なぜならこれは、鳴海のリハビリを兼ねたチャンスなのだから。
「鳴海先生、たまにはゆっくり休まれてはどうでしょうか」
「週末休めるだけで充分です。本当は他院でのアルバイトを入れようかと思っていたくらいです」
「そうですか。相変わらず大変ですね」
「他にできることもありませんから」
「そうではなくてですね、あの」
俺は少し足を速め、鳴海の前に回りこむようにして、切り出した。
「よかったら、温泉でも、ご一緒しませんか。という話なんですよ」
鳴海はぎょっとしたように俺を見た。
「なんのために?」
そうきたか。
「いや、温泉じゃなくても構いませんよ。
海でも、山でも、高原でも。
シーズンオフですから、今からでも予約が取れなくはないでしょう」
「目的が不明瞭で、意図がわかりかねます」
「場所はどこだっていいんです。鳴海先生の行きたいところにしましょう」
「ですから、私は論文をまとめるつもりなので、田口先生はお好きなところに行かれてはいかがでしょうか。
たまたま休暇が重なっていたからといって、私に気兼ねする必要はないでしょう」
俺は唖然とした。意図が伝わらないどころか、鳴海は根本的な勘違いをしている。
あまり言いたくはないセリフだが、押し問答を打ち破るべく、俺は掌で額を押さえて、一気に吐きだした。
「目的は場所じゃありません。鳴海先生とご一緒したいんです」
鳴海は首を捻って俺を見ていたが、突然合点が行ったように目を見開いた。
「つまり、田口先生は、僕と休暇を過ごしたいんですか?」
「さっきからそう言ってるじゃないですか……」
商店の並んだ通りで、突然立ち止まった男二人を、通行人が横目で眺めながら通り過ぎる。

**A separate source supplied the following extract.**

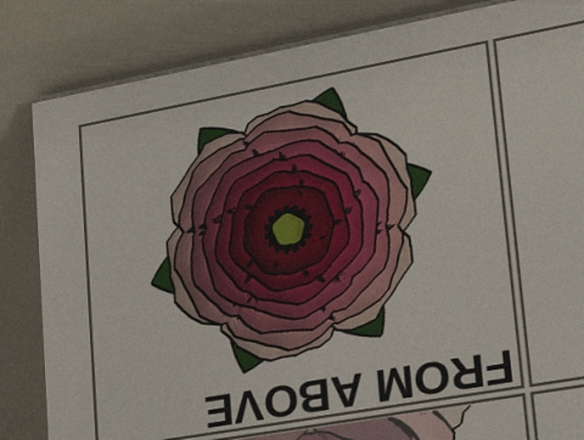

派手な中年夫婦の片割れが、振り返り振り返りいつまでもこっちを見ているので、
今度からこういう話は二人っきりのときにしておこうと、俺は固く心に誓った。
鳴海は踵を返し、何事も無かったように再び歩き出す。
その数歩後ろをついて歩き、俺はおそるおそる機嫌を伺う。
「まぁ、お忙しいのでしたら、また今度にでも……」
そう呟いた途端、鳴海は振り返って睨みつけてきた。
「忙しいだなんて、言ってないじゃないか」
「じゃあ、大丈夫ですか?」
「急な話なので……」
もはや週末同棲のようになっているというのに、なぜ、小旅行一つでこんな構えられなければならないのだろうか。
鳴海の背中を見ながらあれこれ考えているうちに、一つの推論に辿りつく。
桐生の言葉通りなら、離婚が成立したのは日本に来る時だ。
鳴海には、桐生と旅行に行く機会など、それほど無かったのかもしれない。
前をゆく鳴海が、ちらりとこちらを窺った。
何か言いたげなのを汲み取り、俺は再び鳴海に並ぶ。
横顔を眺めると、澄ましてはいるものの、目線が落ち着かない。
特に怒っているわけでもなさそうなので、 俺はもう少しだけ、押してみることにした。
「どこか、鳴海先生が、ゆっくり羽を伸ばせる場所があればいいんですが――」
俯き加減の鳴海が、口を開きかけたとき、前方から叫び声が聞こえた。